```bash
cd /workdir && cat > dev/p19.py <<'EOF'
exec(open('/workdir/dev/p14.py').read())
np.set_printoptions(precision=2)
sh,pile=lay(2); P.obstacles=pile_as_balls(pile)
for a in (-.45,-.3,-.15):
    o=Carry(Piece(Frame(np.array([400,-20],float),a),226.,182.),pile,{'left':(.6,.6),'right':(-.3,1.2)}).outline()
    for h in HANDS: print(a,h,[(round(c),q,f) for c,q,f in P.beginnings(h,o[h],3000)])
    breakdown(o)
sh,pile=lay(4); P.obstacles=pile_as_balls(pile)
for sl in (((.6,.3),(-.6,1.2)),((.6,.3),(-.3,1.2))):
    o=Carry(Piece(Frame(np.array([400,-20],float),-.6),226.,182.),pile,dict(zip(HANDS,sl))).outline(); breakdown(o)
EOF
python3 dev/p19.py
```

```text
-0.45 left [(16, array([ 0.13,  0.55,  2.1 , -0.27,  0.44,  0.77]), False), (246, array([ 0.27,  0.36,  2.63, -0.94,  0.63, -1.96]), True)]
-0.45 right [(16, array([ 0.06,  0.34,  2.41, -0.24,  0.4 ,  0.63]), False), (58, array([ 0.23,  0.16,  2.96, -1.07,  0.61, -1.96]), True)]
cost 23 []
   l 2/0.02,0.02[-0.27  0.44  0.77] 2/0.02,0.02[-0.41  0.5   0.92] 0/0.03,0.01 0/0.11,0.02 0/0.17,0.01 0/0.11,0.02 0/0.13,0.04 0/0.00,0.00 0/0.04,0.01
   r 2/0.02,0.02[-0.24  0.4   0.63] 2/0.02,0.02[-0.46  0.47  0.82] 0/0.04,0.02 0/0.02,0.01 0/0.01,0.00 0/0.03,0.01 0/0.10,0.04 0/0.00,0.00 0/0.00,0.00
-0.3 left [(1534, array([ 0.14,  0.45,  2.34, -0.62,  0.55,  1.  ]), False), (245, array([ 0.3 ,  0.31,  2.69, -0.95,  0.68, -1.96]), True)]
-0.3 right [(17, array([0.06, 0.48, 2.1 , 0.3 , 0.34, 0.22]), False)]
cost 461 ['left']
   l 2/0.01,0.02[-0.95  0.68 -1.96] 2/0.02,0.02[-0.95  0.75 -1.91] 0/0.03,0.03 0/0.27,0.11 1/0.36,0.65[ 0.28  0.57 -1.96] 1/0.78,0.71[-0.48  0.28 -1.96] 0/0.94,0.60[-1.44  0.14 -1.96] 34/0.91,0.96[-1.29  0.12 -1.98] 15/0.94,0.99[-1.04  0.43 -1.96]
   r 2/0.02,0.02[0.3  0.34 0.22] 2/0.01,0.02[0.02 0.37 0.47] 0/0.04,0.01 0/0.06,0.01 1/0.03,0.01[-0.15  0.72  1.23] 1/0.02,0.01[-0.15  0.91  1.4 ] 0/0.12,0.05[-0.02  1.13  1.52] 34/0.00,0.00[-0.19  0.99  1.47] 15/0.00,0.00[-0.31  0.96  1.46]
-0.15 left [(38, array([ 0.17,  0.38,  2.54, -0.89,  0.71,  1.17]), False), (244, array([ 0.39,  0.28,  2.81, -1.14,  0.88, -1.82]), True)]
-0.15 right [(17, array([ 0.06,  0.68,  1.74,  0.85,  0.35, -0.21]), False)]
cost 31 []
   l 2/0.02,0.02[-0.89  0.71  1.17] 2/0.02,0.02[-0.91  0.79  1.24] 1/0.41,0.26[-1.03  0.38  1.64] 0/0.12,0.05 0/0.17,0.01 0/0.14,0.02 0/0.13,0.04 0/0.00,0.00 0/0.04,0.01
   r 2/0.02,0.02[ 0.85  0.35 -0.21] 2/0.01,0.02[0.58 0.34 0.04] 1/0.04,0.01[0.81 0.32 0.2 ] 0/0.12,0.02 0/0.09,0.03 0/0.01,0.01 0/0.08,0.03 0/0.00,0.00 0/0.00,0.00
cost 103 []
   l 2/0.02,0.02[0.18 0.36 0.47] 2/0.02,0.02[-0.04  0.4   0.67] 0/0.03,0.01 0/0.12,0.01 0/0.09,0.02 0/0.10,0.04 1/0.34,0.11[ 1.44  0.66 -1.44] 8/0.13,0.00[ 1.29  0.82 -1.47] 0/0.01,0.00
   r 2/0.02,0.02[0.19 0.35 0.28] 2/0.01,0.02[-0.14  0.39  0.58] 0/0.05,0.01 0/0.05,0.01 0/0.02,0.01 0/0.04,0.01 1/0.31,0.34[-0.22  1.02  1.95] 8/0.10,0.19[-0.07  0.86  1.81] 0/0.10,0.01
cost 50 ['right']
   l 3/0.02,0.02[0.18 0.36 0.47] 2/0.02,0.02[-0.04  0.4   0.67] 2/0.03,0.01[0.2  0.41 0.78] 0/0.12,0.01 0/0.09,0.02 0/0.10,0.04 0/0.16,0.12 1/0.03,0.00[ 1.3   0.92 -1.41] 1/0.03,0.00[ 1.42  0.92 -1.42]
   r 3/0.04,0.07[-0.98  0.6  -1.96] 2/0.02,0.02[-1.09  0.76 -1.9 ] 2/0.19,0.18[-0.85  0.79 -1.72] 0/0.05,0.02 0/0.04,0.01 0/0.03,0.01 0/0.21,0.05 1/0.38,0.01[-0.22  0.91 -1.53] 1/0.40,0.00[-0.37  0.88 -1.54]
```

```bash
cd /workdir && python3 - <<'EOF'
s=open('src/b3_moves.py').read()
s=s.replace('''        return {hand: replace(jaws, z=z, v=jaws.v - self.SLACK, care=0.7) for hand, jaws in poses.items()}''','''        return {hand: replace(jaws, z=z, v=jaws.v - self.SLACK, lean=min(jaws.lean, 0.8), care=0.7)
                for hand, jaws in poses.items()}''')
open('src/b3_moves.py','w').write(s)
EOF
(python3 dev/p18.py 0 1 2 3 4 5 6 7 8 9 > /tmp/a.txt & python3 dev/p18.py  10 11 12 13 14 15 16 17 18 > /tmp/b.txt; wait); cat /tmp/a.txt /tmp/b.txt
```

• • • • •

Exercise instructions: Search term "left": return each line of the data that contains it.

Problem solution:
    o=Carry(Piece(Frame(np.array([400,-20],float),a),226.,182.),pile,{'left':(.6,.6),'right':(-.3,1.2)}).outline()
-0.45 left [(16, array([ 0.13,  0.55,  2.1 , -0.27,  0.44,  0.77]), False), (246, array([ 0.27,  0.36,  2.63, -0.94,  0.63, -1.96]), True)]
-0.3 left [(1534, array([ 0.14,  0.45,  2.34, -0.62,  0.55,  1.  ]), False), (245, array([ 0.3 ,  0.31,  2.69, -0.95,  0.68, -1.96]), True)]
cost 461 ['left']
-0.15 left [(38, array([ 0.17,  0.38,  2.54, -0.89,  0.71,  1.17]), False), (244, array([ 0.39,  0.28,  2.81, -1.14,  0.88, -1.82]), True)]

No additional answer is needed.